Оба мужчины – фактически большинство пациентов мужского пола – носят спортивную обувь без шнурков, политику прихода. Во время групп ряд ботинок языка лопнет в сторону, как задыхающиеся собаки. Сегодня утром никто не покидает общественную комнату, чтобы вымыть или одеться; пижамы и неприятный запах изо рта – это порядок дня. Шизофрения и большая депрессия – это неопрятные болезни, и, тем более, 11 сентября.

«Как мы узнаем, что атаки закончились?» – спрашивает женщина.

Ее пребывание в больнице, которому предшествует двойная мастэктомия, химиотерапия, радиация и передозировка опиатов, наносят ущерб ее рептилийскому мозгу, посвященному выживанию.

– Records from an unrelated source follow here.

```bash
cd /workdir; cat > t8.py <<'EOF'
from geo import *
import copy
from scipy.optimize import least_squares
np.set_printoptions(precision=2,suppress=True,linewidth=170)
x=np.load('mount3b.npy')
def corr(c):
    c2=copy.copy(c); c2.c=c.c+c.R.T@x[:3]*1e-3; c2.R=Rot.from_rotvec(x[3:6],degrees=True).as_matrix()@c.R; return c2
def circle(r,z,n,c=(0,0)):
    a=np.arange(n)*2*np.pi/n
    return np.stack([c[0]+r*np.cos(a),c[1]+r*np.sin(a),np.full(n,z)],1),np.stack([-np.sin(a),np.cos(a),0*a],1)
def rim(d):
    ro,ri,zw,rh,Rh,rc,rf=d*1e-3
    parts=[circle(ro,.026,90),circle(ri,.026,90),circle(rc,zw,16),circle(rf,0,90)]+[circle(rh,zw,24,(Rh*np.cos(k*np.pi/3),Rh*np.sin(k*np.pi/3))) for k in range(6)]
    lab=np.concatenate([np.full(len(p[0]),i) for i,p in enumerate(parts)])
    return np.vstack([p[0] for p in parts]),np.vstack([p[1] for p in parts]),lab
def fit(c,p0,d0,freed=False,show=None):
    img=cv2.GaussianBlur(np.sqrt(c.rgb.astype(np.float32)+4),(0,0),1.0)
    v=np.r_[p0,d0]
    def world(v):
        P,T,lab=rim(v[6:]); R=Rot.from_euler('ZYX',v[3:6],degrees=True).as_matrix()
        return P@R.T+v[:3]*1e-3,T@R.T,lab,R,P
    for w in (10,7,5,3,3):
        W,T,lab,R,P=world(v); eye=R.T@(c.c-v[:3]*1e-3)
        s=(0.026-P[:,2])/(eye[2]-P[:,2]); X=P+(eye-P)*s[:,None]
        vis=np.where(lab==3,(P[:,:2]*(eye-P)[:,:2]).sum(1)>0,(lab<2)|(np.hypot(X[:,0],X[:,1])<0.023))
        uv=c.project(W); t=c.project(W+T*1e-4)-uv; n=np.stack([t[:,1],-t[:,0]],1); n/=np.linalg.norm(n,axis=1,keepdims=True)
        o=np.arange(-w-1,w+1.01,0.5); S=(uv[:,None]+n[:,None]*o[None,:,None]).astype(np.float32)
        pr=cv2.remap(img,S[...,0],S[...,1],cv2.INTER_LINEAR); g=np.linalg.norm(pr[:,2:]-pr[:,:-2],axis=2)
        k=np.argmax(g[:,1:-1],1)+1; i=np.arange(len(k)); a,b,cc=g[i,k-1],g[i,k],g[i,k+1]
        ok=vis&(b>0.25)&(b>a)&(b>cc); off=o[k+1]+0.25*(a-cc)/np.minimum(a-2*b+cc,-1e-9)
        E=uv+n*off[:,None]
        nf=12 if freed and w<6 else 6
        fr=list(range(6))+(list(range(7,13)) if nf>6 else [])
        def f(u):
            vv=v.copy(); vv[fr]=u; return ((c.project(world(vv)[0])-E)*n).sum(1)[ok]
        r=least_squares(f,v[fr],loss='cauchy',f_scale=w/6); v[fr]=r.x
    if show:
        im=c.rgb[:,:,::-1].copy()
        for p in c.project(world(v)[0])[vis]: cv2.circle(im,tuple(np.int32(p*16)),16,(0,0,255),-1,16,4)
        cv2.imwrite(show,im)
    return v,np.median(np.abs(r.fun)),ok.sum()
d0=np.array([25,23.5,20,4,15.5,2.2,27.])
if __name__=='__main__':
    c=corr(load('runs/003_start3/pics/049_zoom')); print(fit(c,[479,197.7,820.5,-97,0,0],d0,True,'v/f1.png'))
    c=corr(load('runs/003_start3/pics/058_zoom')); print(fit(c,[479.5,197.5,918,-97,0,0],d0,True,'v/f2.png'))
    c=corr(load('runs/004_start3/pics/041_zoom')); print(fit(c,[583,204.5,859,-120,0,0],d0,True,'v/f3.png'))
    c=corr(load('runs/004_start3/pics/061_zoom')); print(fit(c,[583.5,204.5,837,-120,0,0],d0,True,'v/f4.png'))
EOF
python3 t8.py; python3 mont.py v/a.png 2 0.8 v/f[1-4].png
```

Ей в пятьдесят, с взъерошенными седыми волосами. Яркая фиолетовая блузка трепещет до ее талии, как сдутый шар на день рождения фольги. Остаточный клей от электросудорожной терапии электродами прилипает к ее вискам. Пучки волос прилипают к клею; они приносят слегка комичный воздух ее беззаботной внешности. Она садится в кресло. Мы должны помочь ей чувствовать себя в безопасности.

«А что, если они будут бомбить нас здесь?»

«Как мы знаем, что это реально?»

«Да, что, если они устроили его, как приземление луны?»

Они смотрят на нас за ответами. Хотя маловероятно, что террористы проявляют большой интерес к Портленду, штат Орегон, никто из нас не чувствует себя в безопасности. Однако мы знаем, что это реально, и нам нечего предложить, кроме слов, успокаивающих и пустых слов, которые не отражают наших внутренних ландшафтов, нашего ужасающего страха и опасений.

Атаки резонируют с моим собственным ужасом быть пойманным в ловушку на авиалайнере, идущем вниз; мои страхи возвращаются к моему детству. В третьем классе мы тренируемся, чтобы «укрыться» во время учений по воздушным налетам. На наших маленьких столах холодно, но холодно, как холодная война. Столы едва достаточно широки, чтобы содержать нашу длину, скальп к ногам. Мы покрываем наши головы руками и подтягиваем ноги под наши тела. Я молод, но не настолько молод, чтобы верить, что это поможет, если на нас нападет атомная бомба. В зависимости от того, из чего мы сделаны – кирпич, стекло, мясо – и как далеко мы от нуля, мы сжигаем, сжижаем или испаряем.

* Это конец первой. Заключение завтра.